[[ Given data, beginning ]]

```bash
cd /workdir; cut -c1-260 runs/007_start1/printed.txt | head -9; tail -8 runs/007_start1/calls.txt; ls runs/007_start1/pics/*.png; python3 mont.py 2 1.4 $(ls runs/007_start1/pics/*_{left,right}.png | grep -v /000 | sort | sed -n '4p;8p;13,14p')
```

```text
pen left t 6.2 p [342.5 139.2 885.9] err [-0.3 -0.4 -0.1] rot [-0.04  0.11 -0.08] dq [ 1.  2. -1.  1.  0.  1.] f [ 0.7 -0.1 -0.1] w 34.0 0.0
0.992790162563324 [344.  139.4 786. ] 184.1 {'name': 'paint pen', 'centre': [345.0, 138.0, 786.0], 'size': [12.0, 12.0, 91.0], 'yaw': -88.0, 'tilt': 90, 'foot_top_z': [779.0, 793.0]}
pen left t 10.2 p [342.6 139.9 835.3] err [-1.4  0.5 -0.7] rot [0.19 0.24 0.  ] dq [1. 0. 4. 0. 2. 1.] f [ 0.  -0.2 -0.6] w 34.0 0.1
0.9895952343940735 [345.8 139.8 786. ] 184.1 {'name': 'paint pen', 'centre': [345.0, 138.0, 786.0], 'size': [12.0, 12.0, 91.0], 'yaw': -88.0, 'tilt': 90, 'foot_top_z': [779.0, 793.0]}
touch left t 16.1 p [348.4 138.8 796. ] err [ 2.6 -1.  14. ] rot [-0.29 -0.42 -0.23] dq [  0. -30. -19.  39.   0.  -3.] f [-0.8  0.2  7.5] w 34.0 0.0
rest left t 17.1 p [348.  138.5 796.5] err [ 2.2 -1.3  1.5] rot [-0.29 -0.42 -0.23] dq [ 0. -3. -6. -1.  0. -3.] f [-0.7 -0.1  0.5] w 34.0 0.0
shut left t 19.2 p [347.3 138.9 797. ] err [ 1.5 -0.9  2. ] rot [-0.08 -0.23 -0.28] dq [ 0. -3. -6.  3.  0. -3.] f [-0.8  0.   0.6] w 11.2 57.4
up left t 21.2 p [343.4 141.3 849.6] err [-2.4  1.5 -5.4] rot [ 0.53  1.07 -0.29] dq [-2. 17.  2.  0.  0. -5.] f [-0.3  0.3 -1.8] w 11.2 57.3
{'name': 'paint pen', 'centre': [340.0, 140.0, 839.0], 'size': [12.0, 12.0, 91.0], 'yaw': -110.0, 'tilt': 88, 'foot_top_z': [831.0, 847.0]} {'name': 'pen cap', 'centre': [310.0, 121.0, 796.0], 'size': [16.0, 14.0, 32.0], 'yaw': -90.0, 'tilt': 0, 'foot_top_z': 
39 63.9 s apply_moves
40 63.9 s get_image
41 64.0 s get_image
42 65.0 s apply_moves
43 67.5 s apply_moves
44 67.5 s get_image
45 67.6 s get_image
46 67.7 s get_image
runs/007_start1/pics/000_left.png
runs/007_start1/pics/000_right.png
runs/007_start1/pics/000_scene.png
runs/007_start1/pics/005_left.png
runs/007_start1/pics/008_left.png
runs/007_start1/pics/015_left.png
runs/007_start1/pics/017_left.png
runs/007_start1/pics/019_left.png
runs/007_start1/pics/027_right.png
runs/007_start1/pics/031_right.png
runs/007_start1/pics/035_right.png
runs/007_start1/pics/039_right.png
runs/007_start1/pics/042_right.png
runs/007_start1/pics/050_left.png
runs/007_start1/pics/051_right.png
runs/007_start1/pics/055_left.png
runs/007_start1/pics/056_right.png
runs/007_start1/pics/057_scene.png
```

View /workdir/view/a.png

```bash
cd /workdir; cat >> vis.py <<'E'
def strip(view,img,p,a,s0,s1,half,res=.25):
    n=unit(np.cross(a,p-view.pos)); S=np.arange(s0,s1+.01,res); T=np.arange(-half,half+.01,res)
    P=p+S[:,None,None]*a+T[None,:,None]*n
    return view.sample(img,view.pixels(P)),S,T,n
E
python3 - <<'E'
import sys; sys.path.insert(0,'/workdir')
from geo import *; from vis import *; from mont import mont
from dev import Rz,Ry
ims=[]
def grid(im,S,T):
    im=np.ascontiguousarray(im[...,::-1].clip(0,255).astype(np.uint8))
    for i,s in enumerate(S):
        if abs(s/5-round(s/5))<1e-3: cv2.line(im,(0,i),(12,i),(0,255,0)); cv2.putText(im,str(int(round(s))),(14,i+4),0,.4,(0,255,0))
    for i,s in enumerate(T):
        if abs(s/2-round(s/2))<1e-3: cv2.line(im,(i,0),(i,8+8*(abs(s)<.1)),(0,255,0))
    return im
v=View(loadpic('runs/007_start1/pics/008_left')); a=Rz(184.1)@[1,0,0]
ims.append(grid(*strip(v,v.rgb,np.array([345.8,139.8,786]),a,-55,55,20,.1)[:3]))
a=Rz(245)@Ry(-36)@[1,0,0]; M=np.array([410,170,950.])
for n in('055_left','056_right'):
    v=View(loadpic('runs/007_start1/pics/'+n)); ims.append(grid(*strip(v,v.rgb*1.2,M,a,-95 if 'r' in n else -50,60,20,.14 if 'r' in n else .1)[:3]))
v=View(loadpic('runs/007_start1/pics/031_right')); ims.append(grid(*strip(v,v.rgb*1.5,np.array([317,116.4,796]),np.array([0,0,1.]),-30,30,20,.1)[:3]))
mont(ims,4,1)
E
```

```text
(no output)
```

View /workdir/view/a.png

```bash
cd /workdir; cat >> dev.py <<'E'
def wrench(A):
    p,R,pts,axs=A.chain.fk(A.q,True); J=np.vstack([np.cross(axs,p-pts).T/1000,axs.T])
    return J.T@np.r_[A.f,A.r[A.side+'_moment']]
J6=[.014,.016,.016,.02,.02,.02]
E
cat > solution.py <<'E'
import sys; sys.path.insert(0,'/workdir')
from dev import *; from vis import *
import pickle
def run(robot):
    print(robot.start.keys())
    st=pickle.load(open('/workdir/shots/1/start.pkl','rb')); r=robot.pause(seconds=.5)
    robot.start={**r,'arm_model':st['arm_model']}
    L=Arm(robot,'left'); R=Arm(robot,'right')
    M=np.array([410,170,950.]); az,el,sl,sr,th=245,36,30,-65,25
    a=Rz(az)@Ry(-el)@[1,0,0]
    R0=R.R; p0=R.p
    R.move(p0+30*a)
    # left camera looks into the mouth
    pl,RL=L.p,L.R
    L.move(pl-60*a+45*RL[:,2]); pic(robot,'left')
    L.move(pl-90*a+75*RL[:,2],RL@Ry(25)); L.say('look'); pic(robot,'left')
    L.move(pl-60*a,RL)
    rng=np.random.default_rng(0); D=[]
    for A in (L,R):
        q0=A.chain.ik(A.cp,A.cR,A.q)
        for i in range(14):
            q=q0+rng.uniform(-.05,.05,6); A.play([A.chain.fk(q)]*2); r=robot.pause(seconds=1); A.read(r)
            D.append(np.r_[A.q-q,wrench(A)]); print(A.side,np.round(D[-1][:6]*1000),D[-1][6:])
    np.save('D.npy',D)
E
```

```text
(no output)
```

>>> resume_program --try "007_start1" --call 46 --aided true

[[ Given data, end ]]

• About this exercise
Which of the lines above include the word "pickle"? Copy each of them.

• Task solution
import pickle
    st=pickle.load(open('/workdir/shots/1/start.pkl','rb')); r=robot.pause(seconds=.5)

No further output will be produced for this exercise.